Les banques ne sont pas une association sociale :
Le chef d’agence d’une banque est constamment sollicité par les clients, surtout, les fonctionnaires, pour leur accorder une facilité de caisse ou un crédit. Les comptes courants débiteurs ont atteint un chiffre historique à fin Novembre 2023 atteignant 9.3 milliards de dinars. Or un chef d’agence, ou un banquier, est avant tout un responsable de l’argent des épargnants et investisseurs, et qui doit le fructifier. Dans les paramètres d’octroi des crédits aux ménages qui le demandent, il n’a que des notions de : capacité d’endettement, de solvabilité, de revenus stables, et d’incidents de paiements. C’est sur cette base qu’il accorde ou non une facilité de caisse ou un crédit. Autrement dit, il n’est pas un enfant de cœur. C’est dans cette optique que les banques tunisiennes ne peuvent en aucun cas combler la perte de pouvoir d’achat des tunisiens.

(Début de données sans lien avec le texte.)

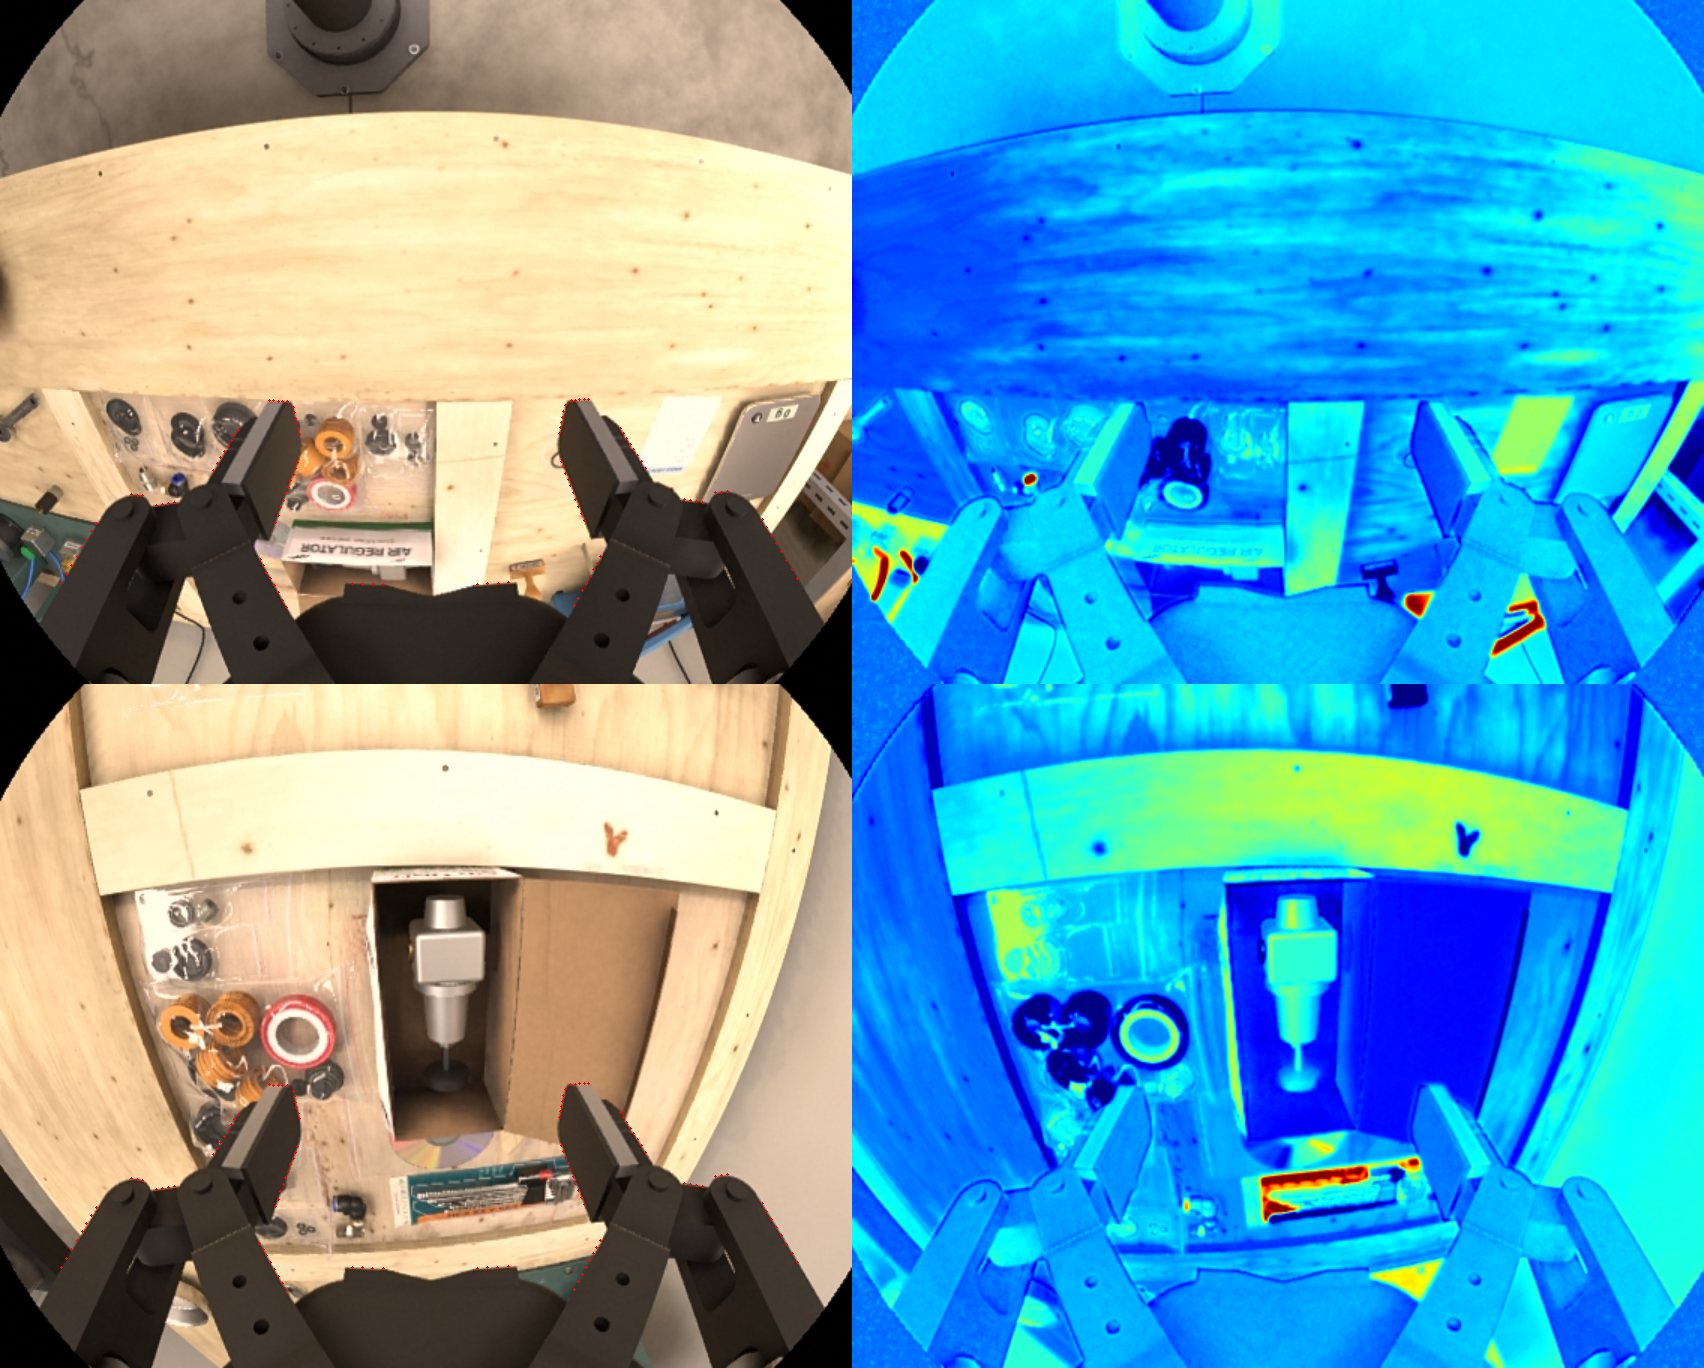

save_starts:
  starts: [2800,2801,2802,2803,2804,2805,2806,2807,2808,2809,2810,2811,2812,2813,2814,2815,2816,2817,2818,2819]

D’autres parts, les banques sont aussi sollicitées par les entreprises et les PME, qui subissent de plein fouet la crise économique nationale et internationale, et ont constamment besoin de financements. En effet, l’encours des crédits octroyés par les banques aux entreprises est passé de 73147 MD en 2021 à 83818 MD en 2022. La part de l’encours des crédits aux particuliers dans l’encours global à l’économie a continué à baisser revenant de 26,1% à 25,7% puis à 24,9% au cours des trois dernières années.
L’autre client des banques et qui est venu ces dernières années rafler toute la mise est incontestablement l’Etat. L’encours des bons de trésor a atteint 24016 MD au mois d’Octobre 2023, contre 22550 MD une année auparavant.
Les banques perdent beaucoup de liquidités et ne sont pas parfois capables de répondre aux demandes des clients même pour de petits montants.
Afin de remédier à la détérioration du pouvoir d’achat des tunisiens et l’assèchement du crédit, l’Etat doit établir une véritable stratégie nationale qui intègre l’amélioration des services publics et la hausse des revenus ainsi que le développement de la croissance économique. Une conférence nationale sur le pouvoir d’achat s’impose à l’ouverture du prochain mandat présidentiel.